I would submit that he was able to do this through his perspective, or his control of it. To learn more, read ‘Man’s Search for Meaning’.

Another inspirational person from this time is Corrie Ten Boom. She was a Dutch watchmaker who helped Jewish people escape the holocaust before she and her family were swept up by the Nazis and sent to a concentration camp. She relied on her deep Christian faith to provide her perspective and sustain her through her ordeal. This is the approach I seek to rely on today to inform my perspective and guide me through my life. Read more about Corrie Ten Boom in her book ‘The Hiding Place’.

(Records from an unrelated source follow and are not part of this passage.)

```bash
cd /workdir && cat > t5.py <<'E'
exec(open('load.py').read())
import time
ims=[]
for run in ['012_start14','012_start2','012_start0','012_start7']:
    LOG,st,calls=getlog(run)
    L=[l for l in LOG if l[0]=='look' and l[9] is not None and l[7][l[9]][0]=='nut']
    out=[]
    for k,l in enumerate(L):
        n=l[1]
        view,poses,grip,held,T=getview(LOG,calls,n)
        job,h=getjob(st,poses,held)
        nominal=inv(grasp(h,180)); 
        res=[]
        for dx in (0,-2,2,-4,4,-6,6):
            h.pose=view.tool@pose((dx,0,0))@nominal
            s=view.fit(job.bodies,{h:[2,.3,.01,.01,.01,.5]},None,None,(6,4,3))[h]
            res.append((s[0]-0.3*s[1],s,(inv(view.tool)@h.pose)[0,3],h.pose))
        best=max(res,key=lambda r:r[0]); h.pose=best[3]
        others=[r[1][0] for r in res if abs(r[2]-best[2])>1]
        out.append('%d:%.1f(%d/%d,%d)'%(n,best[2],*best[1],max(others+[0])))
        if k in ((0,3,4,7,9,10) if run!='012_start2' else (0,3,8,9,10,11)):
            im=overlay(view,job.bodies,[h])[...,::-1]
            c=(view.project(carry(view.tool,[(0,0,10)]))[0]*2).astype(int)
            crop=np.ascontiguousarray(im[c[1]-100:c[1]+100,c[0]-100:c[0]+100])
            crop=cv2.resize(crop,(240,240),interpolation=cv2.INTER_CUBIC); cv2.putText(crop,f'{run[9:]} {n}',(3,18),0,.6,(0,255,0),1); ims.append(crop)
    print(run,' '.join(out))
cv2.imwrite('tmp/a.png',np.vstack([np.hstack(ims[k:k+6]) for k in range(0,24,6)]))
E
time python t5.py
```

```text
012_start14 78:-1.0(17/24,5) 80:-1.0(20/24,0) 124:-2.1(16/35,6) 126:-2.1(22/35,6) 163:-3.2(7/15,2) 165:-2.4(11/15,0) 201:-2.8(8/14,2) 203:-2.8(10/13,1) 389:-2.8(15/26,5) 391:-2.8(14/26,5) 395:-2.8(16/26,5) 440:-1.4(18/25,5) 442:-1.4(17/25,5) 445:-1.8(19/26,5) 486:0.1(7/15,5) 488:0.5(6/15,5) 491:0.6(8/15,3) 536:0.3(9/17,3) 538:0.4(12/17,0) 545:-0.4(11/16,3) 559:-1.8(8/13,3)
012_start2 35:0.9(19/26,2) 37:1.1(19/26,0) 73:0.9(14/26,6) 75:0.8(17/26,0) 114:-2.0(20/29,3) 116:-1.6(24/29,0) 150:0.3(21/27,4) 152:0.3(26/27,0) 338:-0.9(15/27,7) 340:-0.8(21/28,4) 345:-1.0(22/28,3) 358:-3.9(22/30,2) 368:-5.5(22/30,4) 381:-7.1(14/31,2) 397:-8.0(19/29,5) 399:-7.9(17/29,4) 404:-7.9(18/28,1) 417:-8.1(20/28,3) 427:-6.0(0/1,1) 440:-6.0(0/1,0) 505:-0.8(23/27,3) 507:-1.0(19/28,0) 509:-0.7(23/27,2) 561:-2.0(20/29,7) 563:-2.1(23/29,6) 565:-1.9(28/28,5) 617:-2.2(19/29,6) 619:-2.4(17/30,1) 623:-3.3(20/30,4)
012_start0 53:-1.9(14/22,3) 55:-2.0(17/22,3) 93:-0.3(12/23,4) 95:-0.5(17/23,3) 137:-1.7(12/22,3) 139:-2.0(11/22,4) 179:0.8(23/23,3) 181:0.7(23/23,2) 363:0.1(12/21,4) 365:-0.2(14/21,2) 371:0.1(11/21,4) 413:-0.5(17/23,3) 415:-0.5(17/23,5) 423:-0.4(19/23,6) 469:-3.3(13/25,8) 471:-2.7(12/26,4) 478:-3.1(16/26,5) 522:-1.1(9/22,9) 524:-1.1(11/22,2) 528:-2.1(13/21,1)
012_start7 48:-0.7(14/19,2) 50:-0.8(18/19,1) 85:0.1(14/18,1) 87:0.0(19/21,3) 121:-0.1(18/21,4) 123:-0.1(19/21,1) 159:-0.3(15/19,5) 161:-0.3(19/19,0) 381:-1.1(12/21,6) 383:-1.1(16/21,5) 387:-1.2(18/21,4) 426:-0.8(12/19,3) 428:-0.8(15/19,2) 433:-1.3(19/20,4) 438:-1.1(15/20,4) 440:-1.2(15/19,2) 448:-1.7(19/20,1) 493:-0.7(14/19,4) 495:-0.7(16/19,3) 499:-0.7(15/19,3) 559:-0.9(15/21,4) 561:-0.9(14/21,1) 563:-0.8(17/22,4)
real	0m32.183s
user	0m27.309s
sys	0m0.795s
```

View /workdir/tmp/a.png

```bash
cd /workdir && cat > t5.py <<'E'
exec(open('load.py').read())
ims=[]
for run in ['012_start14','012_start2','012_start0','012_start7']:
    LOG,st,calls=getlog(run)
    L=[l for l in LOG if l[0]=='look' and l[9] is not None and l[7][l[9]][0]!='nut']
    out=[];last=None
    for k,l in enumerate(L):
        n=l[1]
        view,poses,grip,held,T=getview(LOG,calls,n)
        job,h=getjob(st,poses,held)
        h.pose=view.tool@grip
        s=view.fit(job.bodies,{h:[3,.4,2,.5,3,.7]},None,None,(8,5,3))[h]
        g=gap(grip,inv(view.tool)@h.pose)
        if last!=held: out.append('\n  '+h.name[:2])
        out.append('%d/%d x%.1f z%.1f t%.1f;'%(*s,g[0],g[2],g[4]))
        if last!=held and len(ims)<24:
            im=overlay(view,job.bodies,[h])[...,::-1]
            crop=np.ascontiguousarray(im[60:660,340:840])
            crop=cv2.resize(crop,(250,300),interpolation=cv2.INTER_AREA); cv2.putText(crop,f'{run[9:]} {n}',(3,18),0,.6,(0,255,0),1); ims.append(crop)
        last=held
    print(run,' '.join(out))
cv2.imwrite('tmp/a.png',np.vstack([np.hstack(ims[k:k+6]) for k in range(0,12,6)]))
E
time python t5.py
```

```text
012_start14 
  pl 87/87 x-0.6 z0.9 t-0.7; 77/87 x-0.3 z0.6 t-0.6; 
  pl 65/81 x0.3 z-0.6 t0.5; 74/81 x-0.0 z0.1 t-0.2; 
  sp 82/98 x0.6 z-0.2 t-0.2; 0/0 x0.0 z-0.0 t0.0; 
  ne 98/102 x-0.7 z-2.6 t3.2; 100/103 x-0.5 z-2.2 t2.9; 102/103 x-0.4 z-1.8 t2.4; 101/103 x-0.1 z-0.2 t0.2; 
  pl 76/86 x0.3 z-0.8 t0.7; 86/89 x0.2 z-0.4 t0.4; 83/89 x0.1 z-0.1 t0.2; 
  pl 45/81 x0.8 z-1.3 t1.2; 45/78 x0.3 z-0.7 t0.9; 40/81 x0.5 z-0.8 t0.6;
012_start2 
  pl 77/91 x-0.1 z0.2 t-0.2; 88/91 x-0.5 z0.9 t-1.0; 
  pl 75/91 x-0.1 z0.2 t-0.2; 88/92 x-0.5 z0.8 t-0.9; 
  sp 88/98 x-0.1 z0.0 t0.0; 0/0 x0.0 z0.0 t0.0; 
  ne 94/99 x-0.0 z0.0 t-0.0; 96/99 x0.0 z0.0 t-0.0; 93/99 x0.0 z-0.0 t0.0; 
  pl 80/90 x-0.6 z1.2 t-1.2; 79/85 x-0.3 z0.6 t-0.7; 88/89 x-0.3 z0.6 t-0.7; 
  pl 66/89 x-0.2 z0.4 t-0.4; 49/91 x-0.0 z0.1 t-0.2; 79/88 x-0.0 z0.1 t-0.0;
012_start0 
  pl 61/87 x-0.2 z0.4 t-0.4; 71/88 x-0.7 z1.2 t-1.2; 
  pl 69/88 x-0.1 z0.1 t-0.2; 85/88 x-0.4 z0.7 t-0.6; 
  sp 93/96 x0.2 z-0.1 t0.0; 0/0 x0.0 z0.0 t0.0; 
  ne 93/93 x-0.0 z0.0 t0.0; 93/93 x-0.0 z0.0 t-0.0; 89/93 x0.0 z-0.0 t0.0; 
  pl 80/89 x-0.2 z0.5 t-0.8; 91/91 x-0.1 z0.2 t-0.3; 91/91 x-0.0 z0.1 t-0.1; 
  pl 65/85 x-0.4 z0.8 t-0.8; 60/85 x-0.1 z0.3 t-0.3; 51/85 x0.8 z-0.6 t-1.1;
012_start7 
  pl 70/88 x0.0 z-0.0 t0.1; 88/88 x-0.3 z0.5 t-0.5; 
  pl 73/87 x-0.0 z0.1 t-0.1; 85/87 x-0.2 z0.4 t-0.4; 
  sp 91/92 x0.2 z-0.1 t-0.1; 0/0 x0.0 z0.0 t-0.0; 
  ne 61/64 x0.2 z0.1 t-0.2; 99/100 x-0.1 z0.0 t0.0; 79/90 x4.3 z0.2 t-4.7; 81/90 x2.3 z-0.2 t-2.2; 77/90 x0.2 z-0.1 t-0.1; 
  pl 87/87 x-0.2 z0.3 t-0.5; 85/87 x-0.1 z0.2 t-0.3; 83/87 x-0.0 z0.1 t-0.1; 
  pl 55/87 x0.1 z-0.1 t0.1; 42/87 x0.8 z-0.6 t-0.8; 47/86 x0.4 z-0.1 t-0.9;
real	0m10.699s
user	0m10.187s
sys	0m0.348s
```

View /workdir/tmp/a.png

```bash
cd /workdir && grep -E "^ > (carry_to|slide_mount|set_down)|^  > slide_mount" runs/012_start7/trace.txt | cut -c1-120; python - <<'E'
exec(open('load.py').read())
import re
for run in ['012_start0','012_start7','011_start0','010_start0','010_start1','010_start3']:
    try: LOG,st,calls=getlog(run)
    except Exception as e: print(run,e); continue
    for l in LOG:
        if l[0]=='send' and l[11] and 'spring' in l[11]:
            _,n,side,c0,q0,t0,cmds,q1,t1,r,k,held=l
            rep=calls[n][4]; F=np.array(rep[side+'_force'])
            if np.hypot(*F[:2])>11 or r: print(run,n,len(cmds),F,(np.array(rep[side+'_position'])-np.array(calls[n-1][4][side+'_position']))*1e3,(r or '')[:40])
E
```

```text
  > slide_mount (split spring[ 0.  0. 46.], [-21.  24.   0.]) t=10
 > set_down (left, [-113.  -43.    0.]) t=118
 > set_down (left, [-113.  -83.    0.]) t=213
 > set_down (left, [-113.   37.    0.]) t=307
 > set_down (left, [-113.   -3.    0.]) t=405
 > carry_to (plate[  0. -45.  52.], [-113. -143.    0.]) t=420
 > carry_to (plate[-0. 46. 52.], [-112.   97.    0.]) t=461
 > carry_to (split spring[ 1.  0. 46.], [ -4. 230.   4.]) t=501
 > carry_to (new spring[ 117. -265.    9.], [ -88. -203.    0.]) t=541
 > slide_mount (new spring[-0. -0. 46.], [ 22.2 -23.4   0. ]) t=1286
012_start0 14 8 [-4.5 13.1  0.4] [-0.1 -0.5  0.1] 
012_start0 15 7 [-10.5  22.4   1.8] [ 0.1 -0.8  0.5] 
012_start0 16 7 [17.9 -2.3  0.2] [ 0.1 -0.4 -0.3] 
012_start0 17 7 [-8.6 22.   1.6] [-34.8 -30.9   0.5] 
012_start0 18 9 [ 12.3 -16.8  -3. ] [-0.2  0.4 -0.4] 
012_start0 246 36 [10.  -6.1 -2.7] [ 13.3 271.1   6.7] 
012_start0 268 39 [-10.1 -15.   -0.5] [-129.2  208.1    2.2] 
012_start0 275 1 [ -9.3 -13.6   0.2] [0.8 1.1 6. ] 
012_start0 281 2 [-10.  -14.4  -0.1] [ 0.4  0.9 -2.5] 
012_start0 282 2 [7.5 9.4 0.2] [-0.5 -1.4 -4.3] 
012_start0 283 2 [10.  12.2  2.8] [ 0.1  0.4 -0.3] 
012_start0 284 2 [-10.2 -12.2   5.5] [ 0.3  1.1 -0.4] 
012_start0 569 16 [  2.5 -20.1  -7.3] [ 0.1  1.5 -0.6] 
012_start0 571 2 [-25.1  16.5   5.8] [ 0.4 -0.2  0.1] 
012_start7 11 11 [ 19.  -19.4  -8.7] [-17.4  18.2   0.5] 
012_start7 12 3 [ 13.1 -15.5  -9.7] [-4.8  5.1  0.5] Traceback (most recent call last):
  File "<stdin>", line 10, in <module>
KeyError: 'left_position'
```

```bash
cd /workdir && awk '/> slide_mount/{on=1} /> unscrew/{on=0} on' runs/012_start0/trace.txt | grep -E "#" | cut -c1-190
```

Memorial at Dachau – Photo by Author

No two of us has the exact same perspective, based on our life experience and context. We don’t get to choose where we come from. But we can control our perspective and outlook and how we choose to see and engage with the future. Having faith or a relationship with God, following positive practices, and choosing our responses can change everything. The good news is that the choice is in our hands and costs us nothing but focus and being intentional.